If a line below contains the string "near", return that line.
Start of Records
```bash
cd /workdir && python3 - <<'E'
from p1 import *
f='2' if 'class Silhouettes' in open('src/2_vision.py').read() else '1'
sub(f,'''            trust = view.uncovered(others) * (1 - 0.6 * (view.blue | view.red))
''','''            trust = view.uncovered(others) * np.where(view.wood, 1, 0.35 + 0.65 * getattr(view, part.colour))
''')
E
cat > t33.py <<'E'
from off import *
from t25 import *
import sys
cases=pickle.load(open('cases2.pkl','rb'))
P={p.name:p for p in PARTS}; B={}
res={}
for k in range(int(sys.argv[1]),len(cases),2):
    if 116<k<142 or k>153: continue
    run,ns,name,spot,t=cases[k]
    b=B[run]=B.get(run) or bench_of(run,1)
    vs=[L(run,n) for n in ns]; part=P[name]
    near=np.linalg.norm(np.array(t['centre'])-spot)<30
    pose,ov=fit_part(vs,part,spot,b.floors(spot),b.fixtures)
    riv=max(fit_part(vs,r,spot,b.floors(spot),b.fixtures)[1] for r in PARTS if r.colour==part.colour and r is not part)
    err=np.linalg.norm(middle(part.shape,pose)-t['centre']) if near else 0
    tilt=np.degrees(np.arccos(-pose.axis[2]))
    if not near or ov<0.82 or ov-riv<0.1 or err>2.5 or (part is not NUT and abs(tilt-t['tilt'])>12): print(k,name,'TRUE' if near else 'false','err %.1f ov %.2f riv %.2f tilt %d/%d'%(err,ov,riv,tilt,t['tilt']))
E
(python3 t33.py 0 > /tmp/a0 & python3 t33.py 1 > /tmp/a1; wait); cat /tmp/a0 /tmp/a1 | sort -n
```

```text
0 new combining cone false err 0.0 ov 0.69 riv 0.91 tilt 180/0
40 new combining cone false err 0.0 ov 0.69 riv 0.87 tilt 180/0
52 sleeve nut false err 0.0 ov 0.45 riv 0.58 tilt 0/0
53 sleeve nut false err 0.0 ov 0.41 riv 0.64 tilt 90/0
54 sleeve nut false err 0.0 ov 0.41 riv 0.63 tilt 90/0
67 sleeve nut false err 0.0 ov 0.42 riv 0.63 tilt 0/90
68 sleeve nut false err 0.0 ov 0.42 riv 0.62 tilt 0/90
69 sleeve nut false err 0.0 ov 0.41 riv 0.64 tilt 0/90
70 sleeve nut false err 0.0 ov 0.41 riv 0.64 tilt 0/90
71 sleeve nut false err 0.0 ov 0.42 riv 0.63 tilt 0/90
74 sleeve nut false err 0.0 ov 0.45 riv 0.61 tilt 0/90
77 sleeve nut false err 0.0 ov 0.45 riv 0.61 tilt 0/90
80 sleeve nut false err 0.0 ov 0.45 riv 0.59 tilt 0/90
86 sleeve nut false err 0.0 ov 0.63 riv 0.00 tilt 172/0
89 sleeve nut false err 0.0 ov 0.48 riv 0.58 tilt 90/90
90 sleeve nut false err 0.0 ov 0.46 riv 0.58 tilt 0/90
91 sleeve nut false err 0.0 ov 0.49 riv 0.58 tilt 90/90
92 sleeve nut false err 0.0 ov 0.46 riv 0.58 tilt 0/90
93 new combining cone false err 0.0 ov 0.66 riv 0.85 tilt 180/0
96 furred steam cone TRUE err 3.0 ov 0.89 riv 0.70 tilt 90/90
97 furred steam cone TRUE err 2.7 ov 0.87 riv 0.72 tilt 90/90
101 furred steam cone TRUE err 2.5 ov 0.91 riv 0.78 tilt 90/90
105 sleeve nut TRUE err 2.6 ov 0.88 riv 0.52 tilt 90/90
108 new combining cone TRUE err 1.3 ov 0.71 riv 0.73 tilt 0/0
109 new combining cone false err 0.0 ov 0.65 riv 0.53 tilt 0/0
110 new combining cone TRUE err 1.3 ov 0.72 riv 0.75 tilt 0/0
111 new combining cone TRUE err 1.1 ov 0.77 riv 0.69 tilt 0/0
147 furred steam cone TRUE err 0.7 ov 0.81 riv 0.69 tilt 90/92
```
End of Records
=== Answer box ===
    near=np.linalg.norm(np.array(t['centre'])-spot)<30
    err=np.linalg.norm(middle(part.shape,pose)-t['centre']) if near else 0
    if not near or ov<0.82 or ov-riv<0.1 or err>2.5 or (part is not NUT and abs(tilt-t['tilt'])>12): print(k,name,'TRUE' if near else 'false','err %.1f ov %.2f riv %.2f tilt %d/%d'%(err,ov,riv,tilt,t['tilt']))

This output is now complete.